Expansive Hoover Dam Bridge Opens



The 1,900-foot-long structure is the seventh highest bridge in the world.


Sun Oct 17, 2010 11:45 AM ET 
Content provided by Steve Friess, AFP


America's greatest technological achievement,
the Hoover Dam, now has a soaring
companion piece, a massive looming bridge
held up by the longest arch in the Western
Hemisphere. 
Wikimedia Commons
THE GIST
  • The bridge cost $240 million to build and involved 1,200 laborers and 300 engineers.
  • The Mike O'Callaghan-Pat Tillman Memorial Bridge is now the seventh highest in the world.


America's greatest technological achievement, the Hoover Dam, now has a soaring companion piece, a massive looming bridge held up by the longest arch in the Western Hemisphere.

The Mike O'Callaghan-Pat Tillman Memorial Bridge, which opened this month and connects the U.S. states of Arizona and Nevada, spans the vast chasm 890 feet above the Colorado River that is controlled by the dam.

The striking 1,900-foot-long structure, which reroutes traffic off of the two-lane road atop the dam, will improve traffic in the region and help protect the dam from terrorist threats, officials said.

It is the seventh highest bridge in the world, behind four in China, one in Papua New Guinea and one in Colorado.

"The Hoover Dam is the greatest civil engineering achievement in America's history," said bypass bridge project manager Dave Zanatell with the Federal Highway Administration.

"Our goal was not to outdo or outshine it. Our goal was to, in a respectful way, do something that would be great for our generation and that would stand besides Hoover Dam in a respectful and quality way that would become a part of Hoover's legacy."

The $240 million bridge was built in five years by 1,200 laborers and 300 engineers.

It could not have arrived at a better moment for a nation and region whose psyche has been pummeled by a prolonged, devastating recession.

Just as the Hoover Dam was built in the heart of the Great Depression and was seen as an example of the nation's can-do spirit, some hope this project can provide some uplift.

The dam and bridge are "two engineering wonders constructed at times when our country was looking at itself and wondering what the future held," said Colleen Dwyer of the Bureau of Reclamation, which manages the dam.

"We're looking at what can be done even at these worst of times to make these wonderful structures come to be, to create something new and different which enables America to keep moving ahead. That's the parallel."

The bridge's dimensions are staggering: at 1,050 feet, its support arch is the longest arch in the Western Hemisphere, holding up a roadway that leans on 300-foot-long concrete pillars, some of the tallest in the world.
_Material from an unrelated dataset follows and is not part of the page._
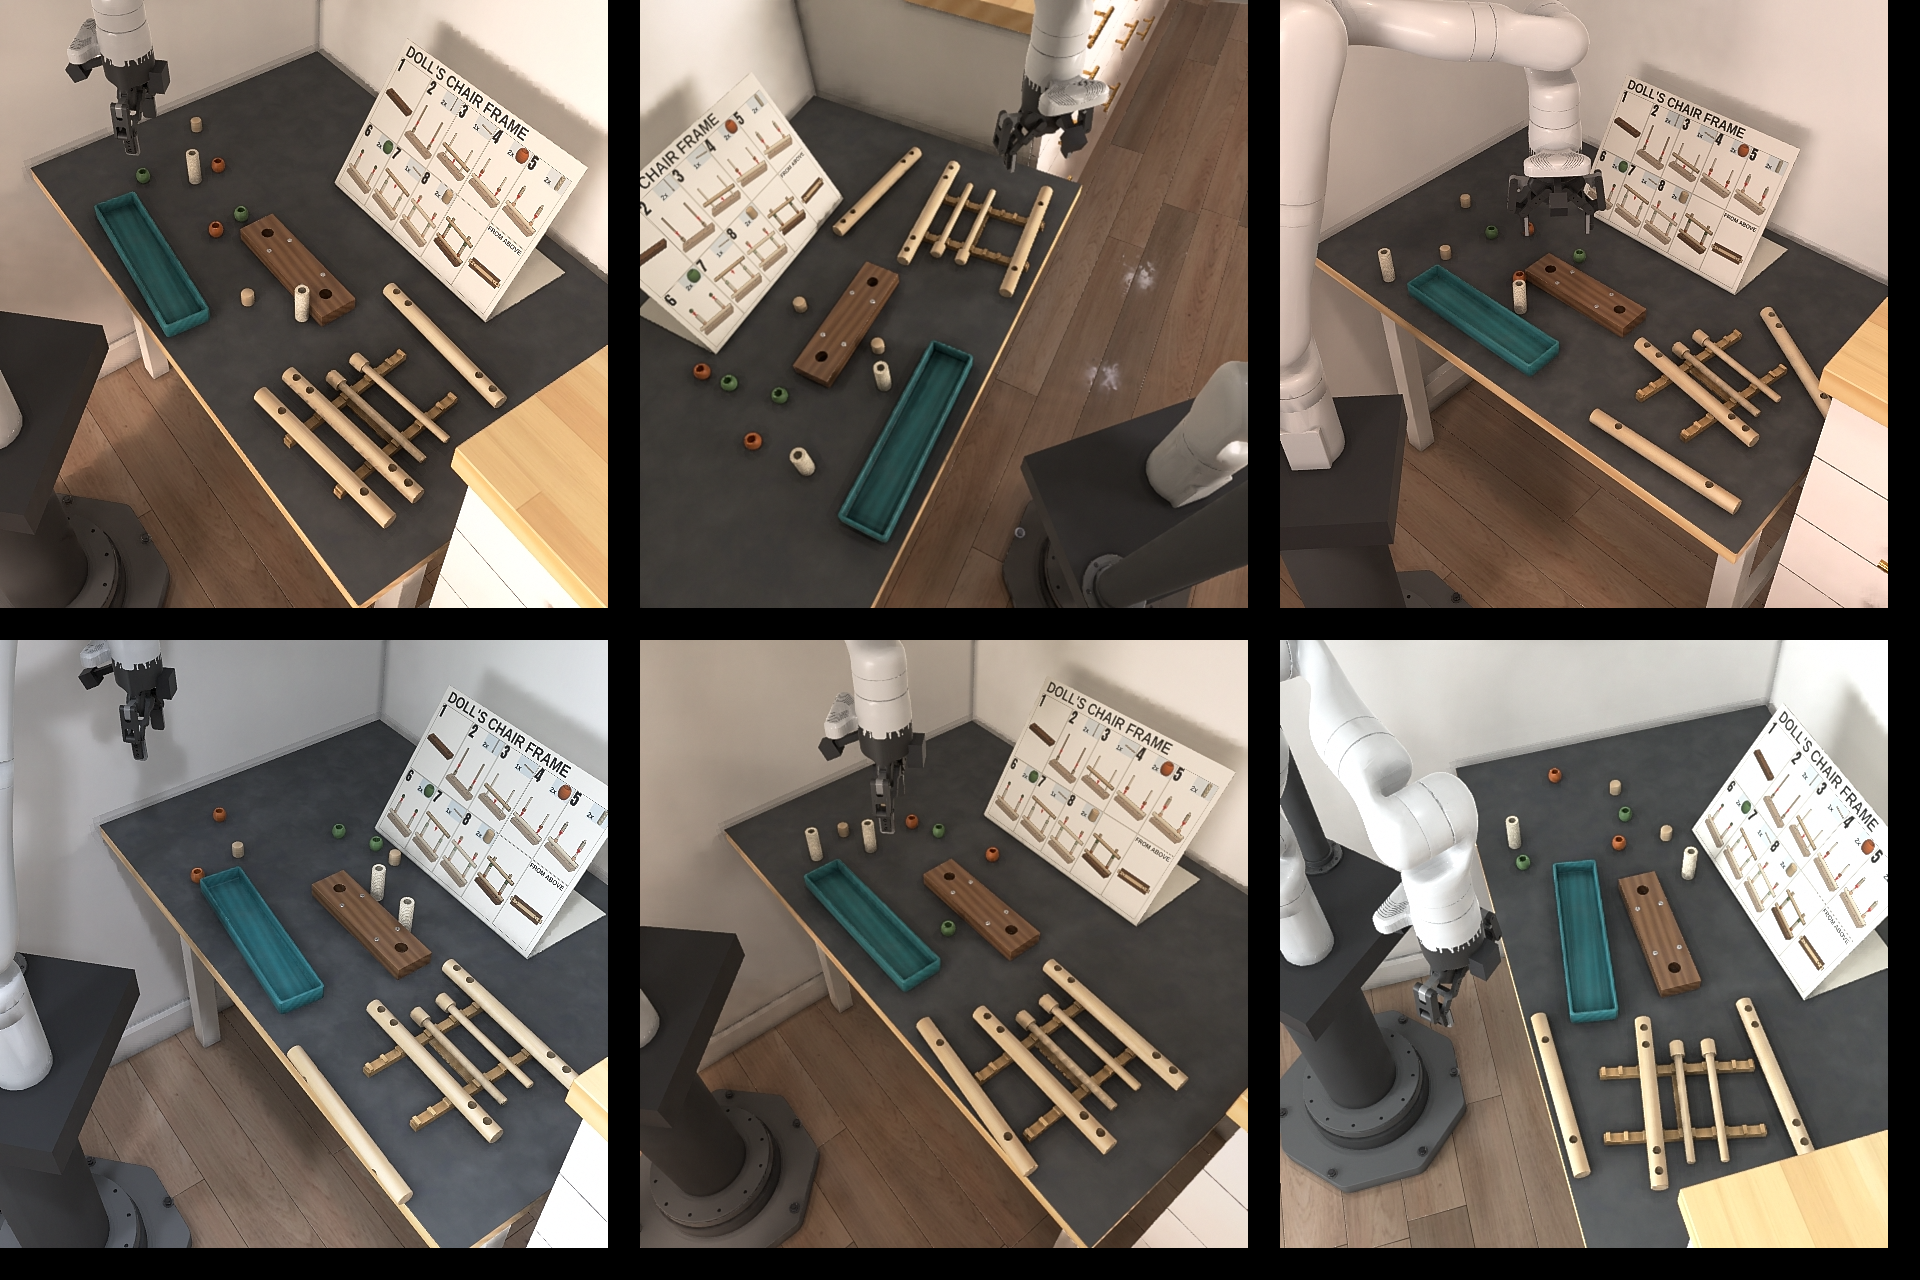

It contains 16 million pounds of steel, 30,000 cubic yards of concrete and two million feet of cable.

The idea of the bridge originated in the 1960s because the top of the Hoover Dam has been a narrow two-lane road that is the fastest route from Arizona to Las Vegas and then the Pacific Northwest and Canada.

Access to the dam from each direction is a treacherously winding route, but massive semi-trucks and passenger vehicles shared and navigated it for decades.

During the day, when thousands of tourists flock to the dam from Las Vegas, about 30 miles away, the interaction between traffic and pedestrians has been resulted in three times as many accidents as on a normal road, Zanatell said.

After the Sept. 11, 2001 terrorist attacks, the federal government feared a terrorist with a truck bomb could attack the dam, potentially flooding the region and disrupting water and power supplies to several states.

Semi-trucks were banned from bridge, forced to take route to Las Vegas that is more than 40 miles longer.

In addition to driving on it, tourists will be able to park in a designated lot on the Nevada side and climb stairs to walk the bridge, which has a sidewalk on the side facing the dam.

The retaining wall is 54 inches high, so pedestrians can snap photos from a spectacular vantage point.

"It makes me feel good as an American," said Jerry Couden, a residential general contractor from Milford, Conn., who, like millions of Vegas tourists each year, made the 30 miles drive southeast.

"Look what we did then (building the dam) and now look at what this is. It's a tremendous feat. It is cool to see."